By Bryan Thompson, May 23, 2016
NPR, Harvard University and the Robert Wood Johnson Foundation partnered to survey Americans last year about their perceptions of health care.
Kansas was one of seven states — Florida, New Jersey, Ohio, Oregon, Texas and Wisconsin were the others — singled out for a closer look. And the thing that stood out about Kansans was the degree of concern they expressed about the cost of health care.
As a retired nurse, Pat Hook knows all too well the potentially catastrophic consequences of not following her diabetic treatment plan to the letter.
“I got a good lecture from my doctor the last time I went,” said Hook, who was one of about a thousand Kansans who answered the telephone survey. “Told me that if I didn’t get on my insulin and stay on it, that my kidneys were gonna fail, I was gonna go blind — everything I already knew. But that doesn’t change anything.”
Hook, who lives in the tiny town of Mayfield, 40 miles southwest of Wichita, said she has no choice but to triage her own care. Even though she’s covered by Medicare, she can’t afford the insulin and other drugs she needs to control her diabetes.
“Last month I went to get my medicine, and it was $708, and I couldn’t get it,” Hook said. “That’s just my copay, because I’m in the doughnut hole. I couldn’t have afforded that if I was working.”
The “doughnut hole” Hook referred to is a gap in Medicare’s prescription drug coverage. Once a person’s drug costs reach a certain level, their coverage is reduced until their drug spending hits an upper threshold.
The Affordable Care Act — also called Obamacare — includes provisions to close the “doughnut hole” over time, but in the meantime people like Hook struggle to balance their finances and their health.
“I stretch my insulin a lot. I may take one shot a day versus four,” she said “Pills, I skip ’em to once every three days.”
The scrimping isn’t limited to medication. Hook said she buys only the most basic groceries: milk, bread, cheese, potatoes. To save on gas, she and her husband limit their trips to Wellington, the county seat 10 miles away. They haven’t taken a trip or vacation since she retired five years ago. And still, they’ve spent all of their savings.
“Between taxes and health care, medication … yeah, it’s gone,” Hook said.
Harvard’s Robert Blendon, who led the polling effort, said Kansans were more likely than the national sample — and those in the other six states singled out in the poll — to report serious financial difficulties caused by health care costs.
“They think they’re going up,” he said. “They’re more concerned about the future. They’re worried about their insurance premiums. They’re more likely to say their own health care costs are unreasonable.”
So are health care costs really a bigger problem in Kansas than elsewhere?
Paul Hughes-Cromwick, co-director of the Center for Sustainable Health Spending at the nonprofit Altarum Institute, said a lack of timely state-level information makes valid comparisons difficult.
“The last time the government updated the state-level spending data was 2009, and they’re about to issue it again, but not until next year,” he said.
Hughes-Cromwick said overall health care spending growth has seen a historic slowdown during the last few years.
He thinks what’s really hurting Kansans is that their incomes are growing at an even slower pace, and insurance changes are requiring consumers to shoulder more of the cost for health care.
“Health care costs have been rising faster than our incomes for about as long as I’ve been alive — and I’m not a young guy,” Hughes-Cromwick said. “Now we’re in an era where copays, deductibles, out-of-pocket cost sharing is increasing.”

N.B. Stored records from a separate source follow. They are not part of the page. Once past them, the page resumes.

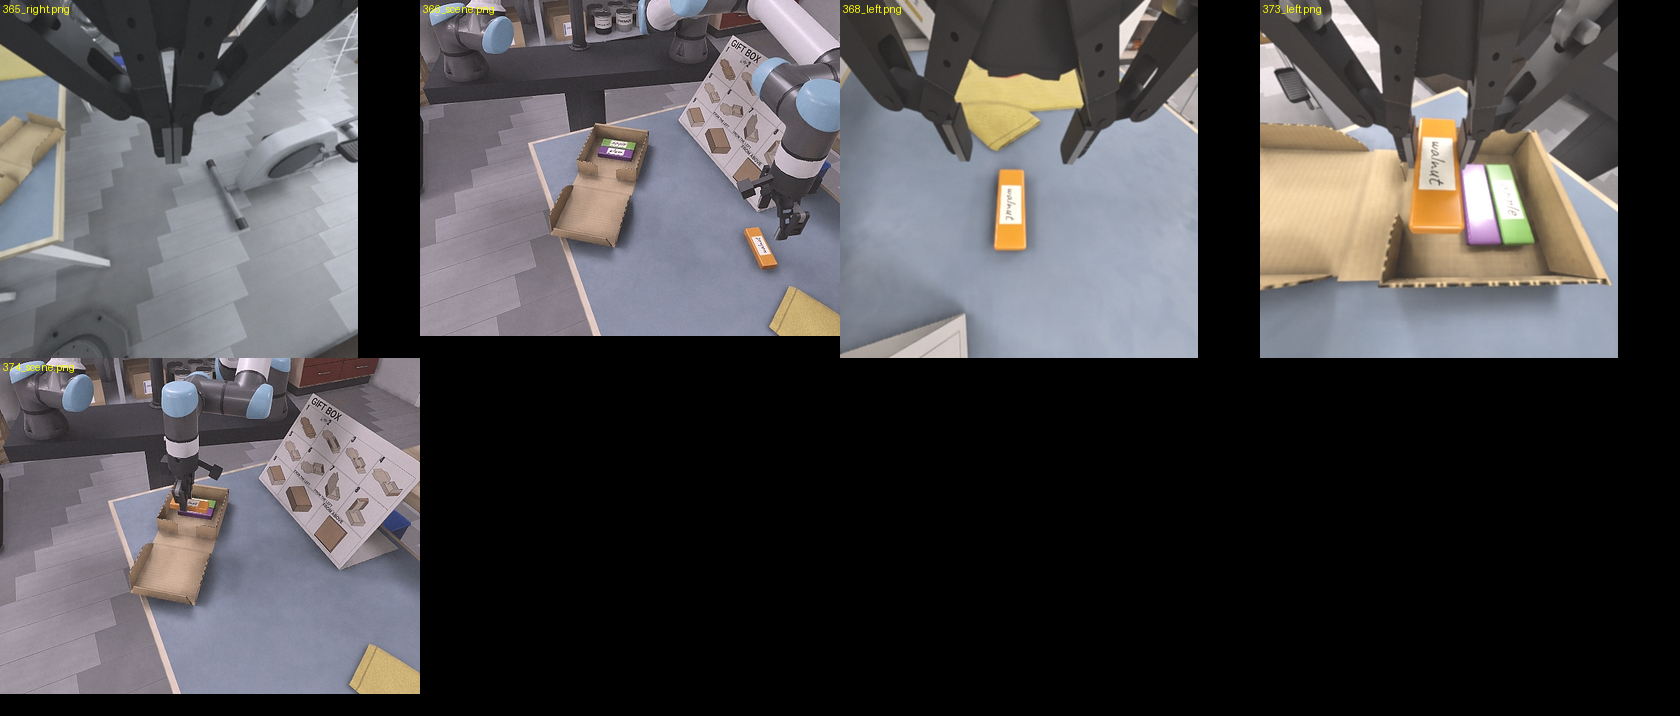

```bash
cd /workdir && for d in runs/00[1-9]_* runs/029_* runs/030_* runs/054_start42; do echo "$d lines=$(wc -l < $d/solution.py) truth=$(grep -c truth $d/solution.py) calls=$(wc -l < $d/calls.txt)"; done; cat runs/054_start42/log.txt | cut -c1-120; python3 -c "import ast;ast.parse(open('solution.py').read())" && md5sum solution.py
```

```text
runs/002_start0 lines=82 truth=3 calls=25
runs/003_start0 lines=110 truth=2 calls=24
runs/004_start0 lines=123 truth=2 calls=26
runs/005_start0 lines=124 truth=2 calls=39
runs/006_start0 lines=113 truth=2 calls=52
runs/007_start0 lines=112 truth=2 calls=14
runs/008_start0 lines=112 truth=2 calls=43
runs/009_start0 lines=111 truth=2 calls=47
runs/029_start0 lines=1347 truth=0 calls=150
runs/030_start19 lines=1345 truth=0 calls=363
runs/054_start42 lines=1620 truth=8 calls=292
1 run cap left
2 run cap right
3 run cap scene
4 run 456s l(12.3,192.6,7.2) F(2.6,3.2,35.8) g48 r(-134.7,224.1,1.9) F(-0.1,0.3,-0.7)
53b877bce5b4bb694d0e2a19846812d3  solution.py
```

Those out-of-pocket costs often are related to prescription drugs, according to Cynthia Cox, an associate director with the nonprofit Kaiser Family Foundation.
“When we poll people and ask them what their top health care concerns or priorities are, prescription drug costs always have been coming to the top,” she said.
From 2013 to 2014, the average out-of-pocket cost for hospital stays dropped, she said.
“That’s in large part because of the Affordable Care Act expanding coverage to more people,” Cox said. “But at the same time, out-of-pocket costs for prescription drugs actually increased from 2013 to 2014.”
And that’s an issue for aging Americans like Hook who have chronic conditions such as diabetes, heart disease or stroke.
Troy Ross, who heads the Overland Park-based Mid-America Coalition on Health Care, said the drugs needed to treat those conditions play a key role in escalating health care costs.
“Year in and year out, if you look at the drivers of health care costs, almost exclusively you’re going to see what is the ongoing progression of chronic disease across our state that is driving health care costs,” he said. “All too often that bubbles up and surfaces in the form of folks having to go to hospitals … going to more urgent care centers and ERs.”
Ross said that as employers continue to shift more health insurance costs to their workers, employees may try to save money by cutting back on their use of health care services.
“Folks will simply stop going to see their primary doctor for a preventive health visit,” he said, and that may lead to larger health costs down the line.
Ross wants to see the health care system shift from paying on the basis of the number and type of services delivered to the value of those services in maintaining a patient’s long-term health.
Helping people better manage their chronic diseases — or even prevent them altogether through healthier lifestyles — is the ultimate answer to rising health care costs, he said.